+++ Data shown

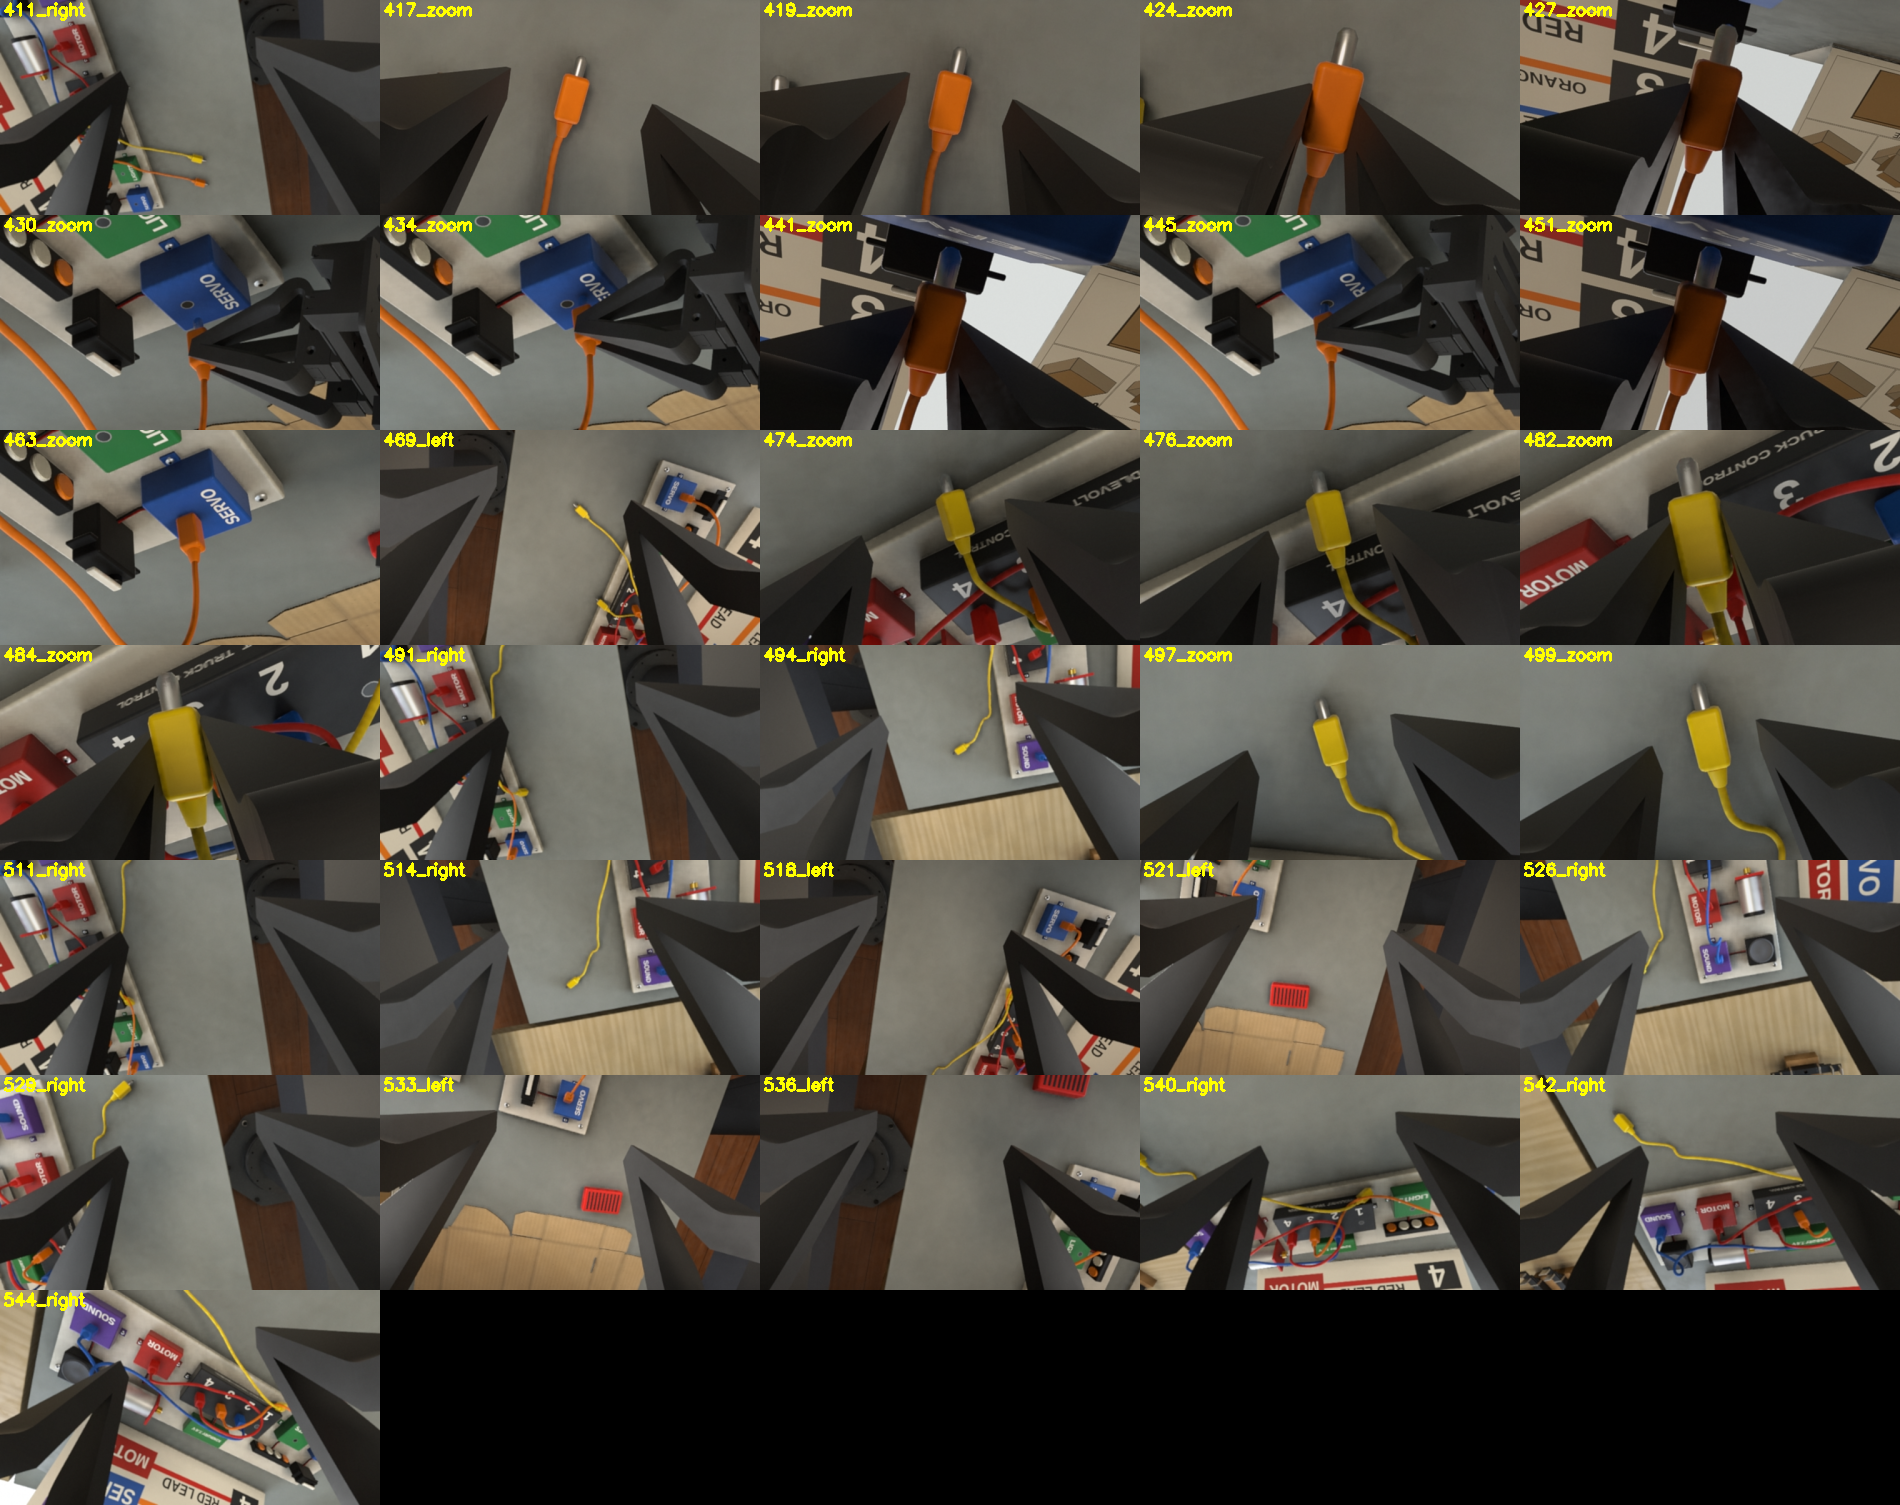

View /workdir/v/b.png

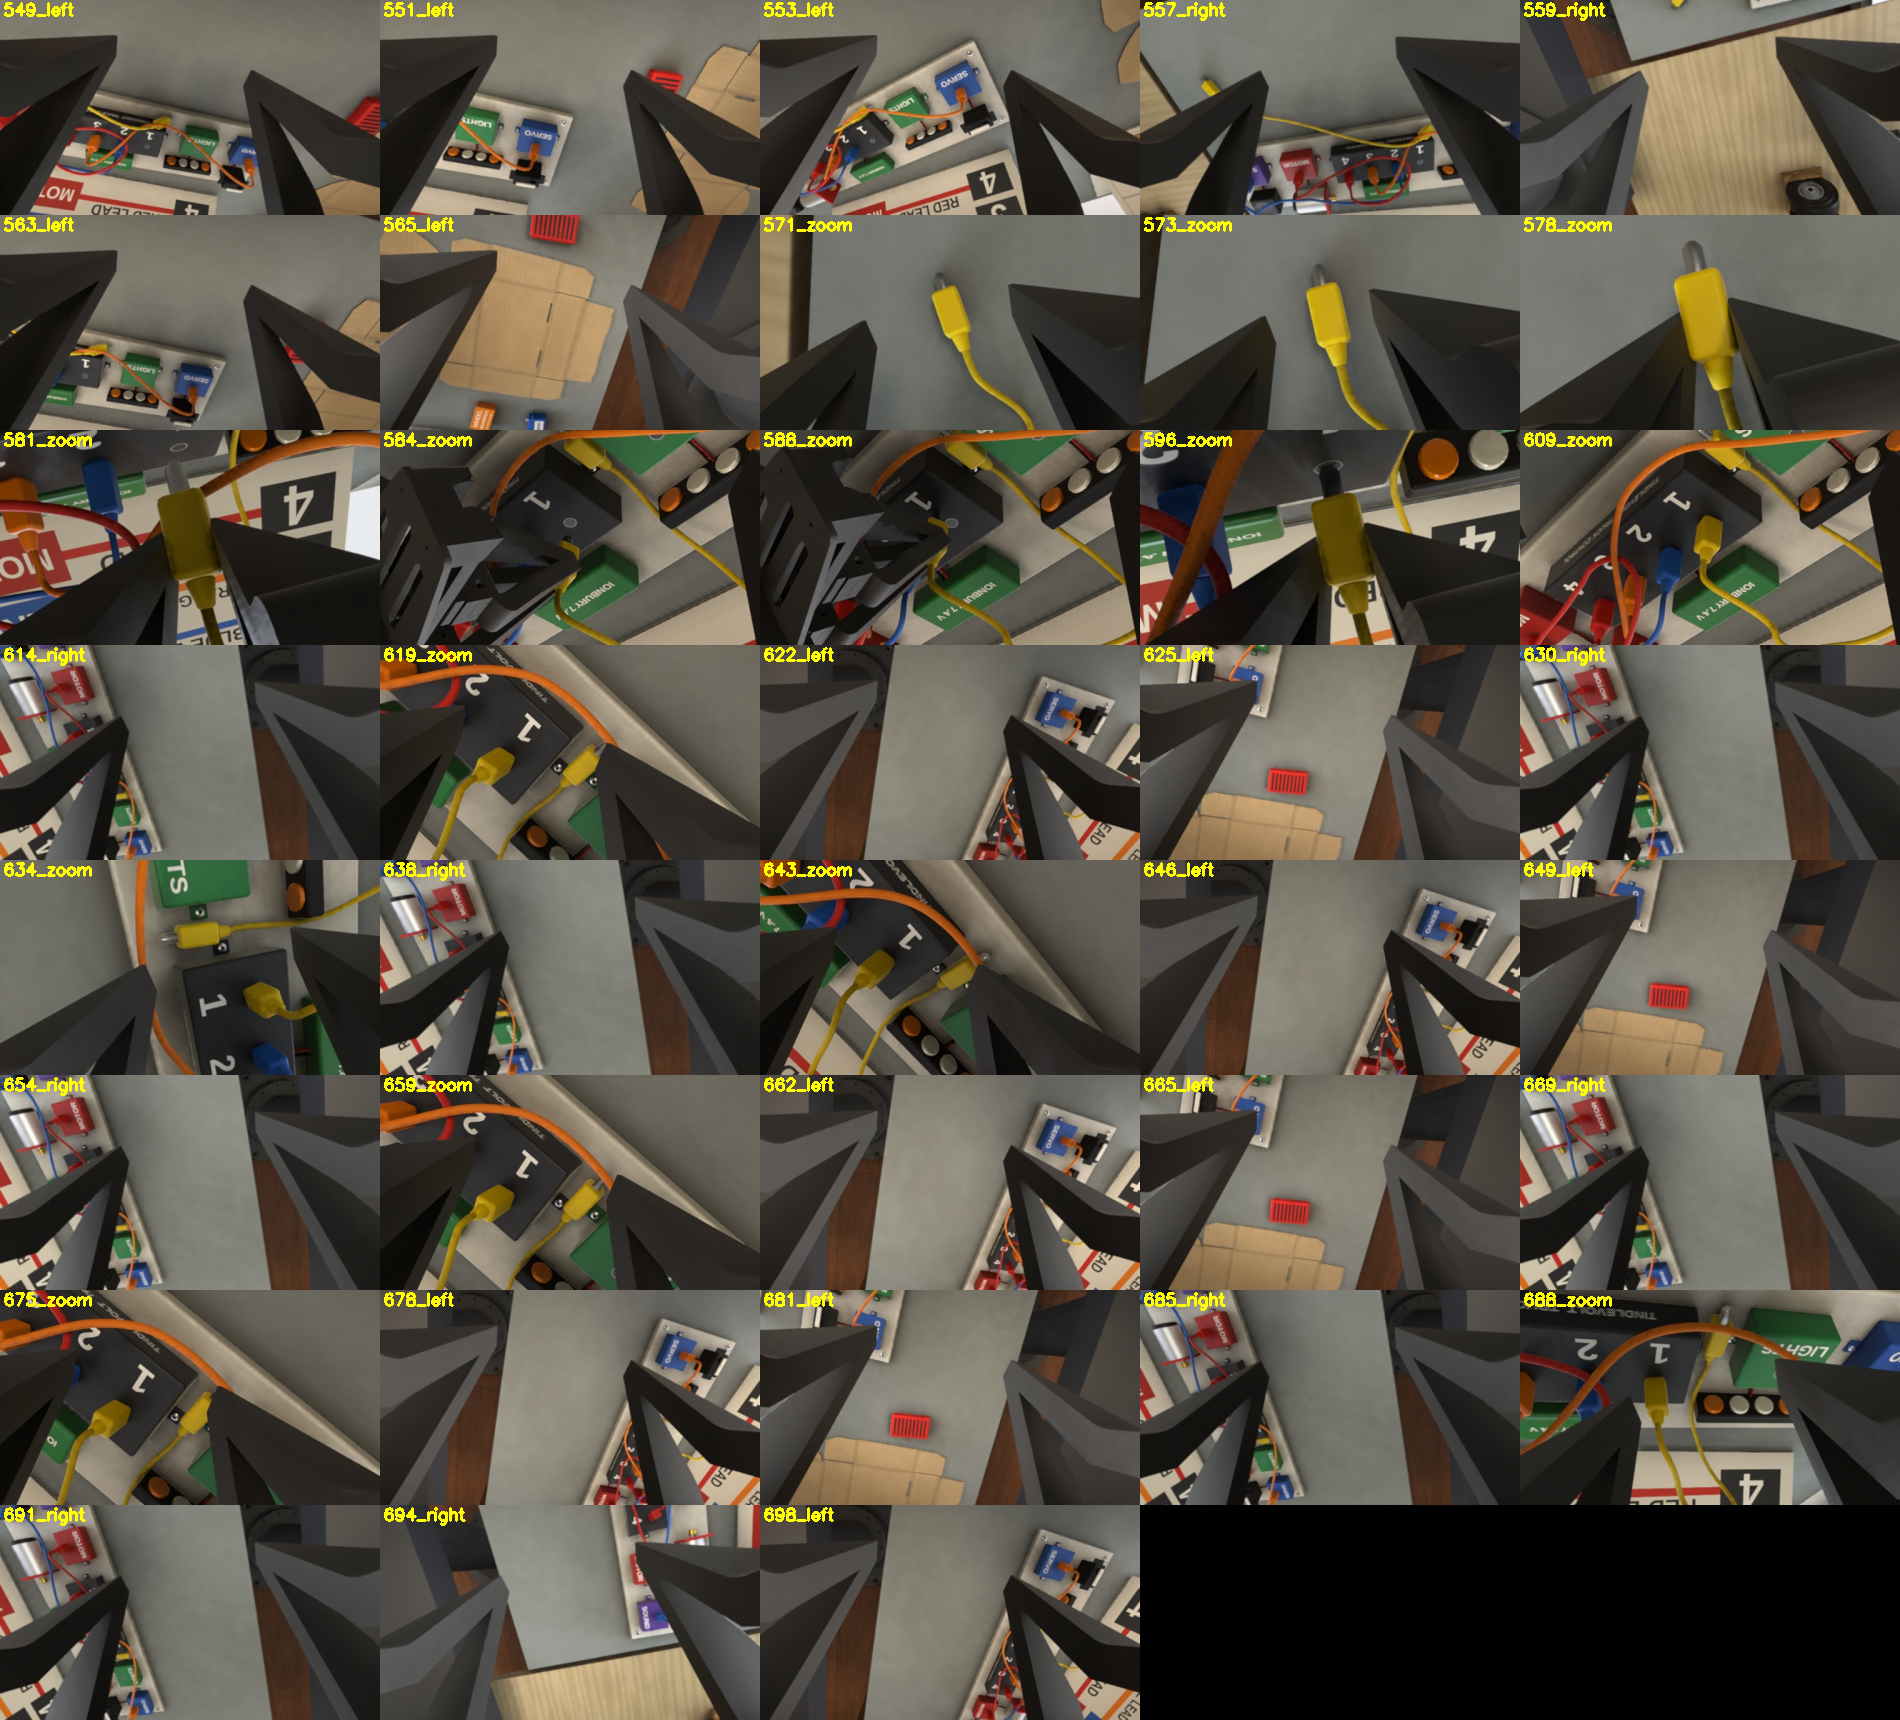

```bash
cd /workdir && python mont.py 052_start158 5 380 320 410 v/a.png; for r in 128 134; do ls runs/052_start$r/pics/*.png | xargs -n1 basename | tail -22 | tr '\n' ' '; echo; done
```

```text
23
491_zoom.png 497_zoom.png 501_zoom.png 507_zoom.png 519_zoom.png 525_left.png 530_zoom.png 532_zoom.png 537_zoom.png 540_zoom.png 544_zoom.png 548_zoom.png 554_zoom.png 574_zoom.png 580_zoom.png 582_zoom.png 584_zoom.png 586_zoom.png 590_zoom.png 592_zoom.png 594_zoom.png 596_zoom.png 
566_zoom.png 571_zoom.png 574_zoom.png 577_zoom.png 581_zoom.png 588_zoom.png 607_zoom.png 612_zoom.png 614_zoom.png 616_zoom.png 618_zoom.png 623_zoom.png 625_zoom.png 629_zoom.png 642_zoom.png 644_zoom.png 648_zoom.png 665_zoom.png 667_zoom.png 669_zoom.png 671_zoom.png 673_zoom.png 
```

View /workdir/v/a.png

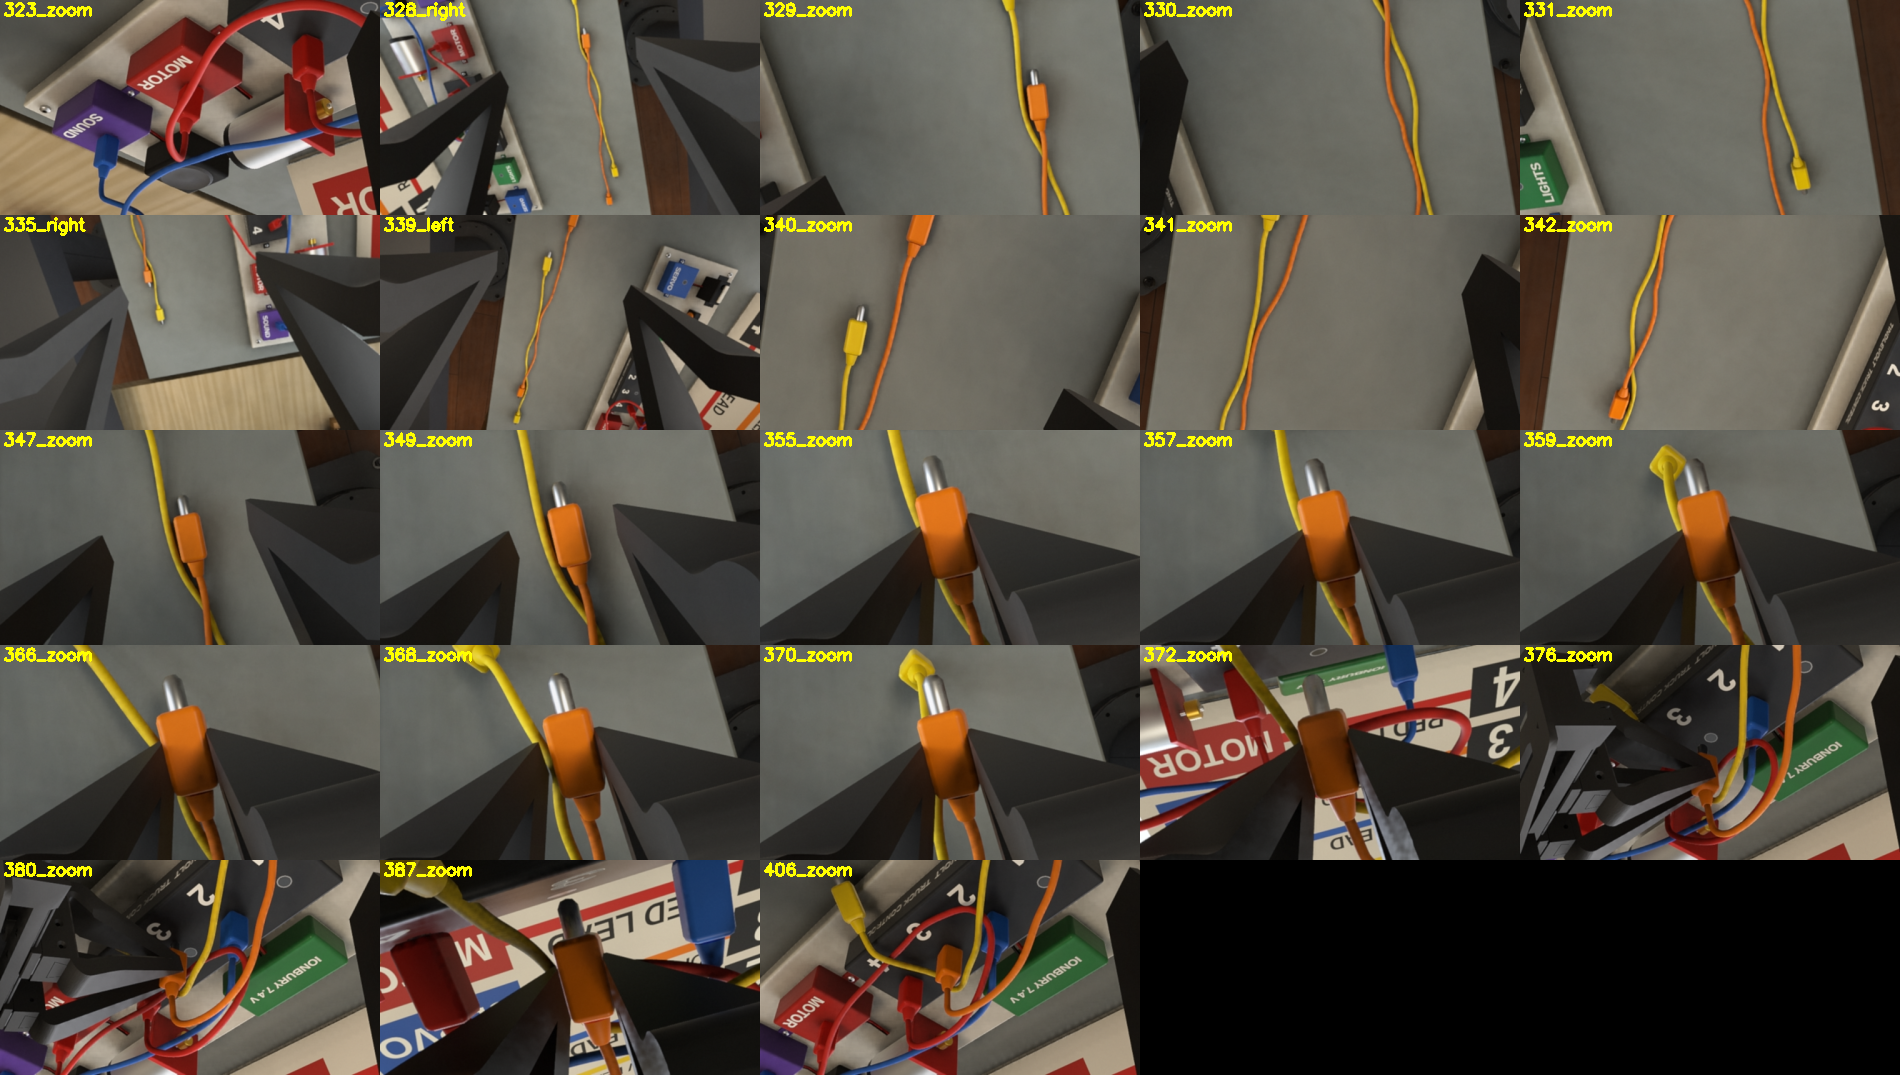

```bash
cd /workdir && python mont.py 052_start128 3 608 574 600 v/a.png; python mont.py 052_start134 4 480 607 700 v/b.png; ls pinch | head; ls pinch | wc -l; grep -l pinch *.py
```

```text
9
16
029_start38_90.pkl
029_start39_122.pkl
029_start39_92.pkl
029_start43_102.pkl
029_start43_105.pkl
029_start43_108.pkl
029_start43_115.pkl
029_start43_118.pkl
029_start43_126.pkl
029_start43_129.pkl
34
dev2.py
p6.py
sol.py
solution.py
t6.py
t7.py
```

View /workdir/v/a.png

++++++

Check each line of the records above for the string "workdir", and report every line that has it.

View /workdir/v/b.png
cd /workdir && python mont.py 052_start158 5 380 320 410 v/a.png; for r in 128 134; do ls runs/052_start$r/pics/*.png | xargs -n1 basename | tail -22 | tr '\n' ' '; echo; done
View /workdir/v/a.png
cd /workdir && python mont.py 052_start128 3 608 574 600 v/a.png; python mont.py 052_start134 4 480 607 700 v/b.png; ls pinch | head; ls pinch | wc -l; grep -l pinch *.py
View /workdir/v/a.png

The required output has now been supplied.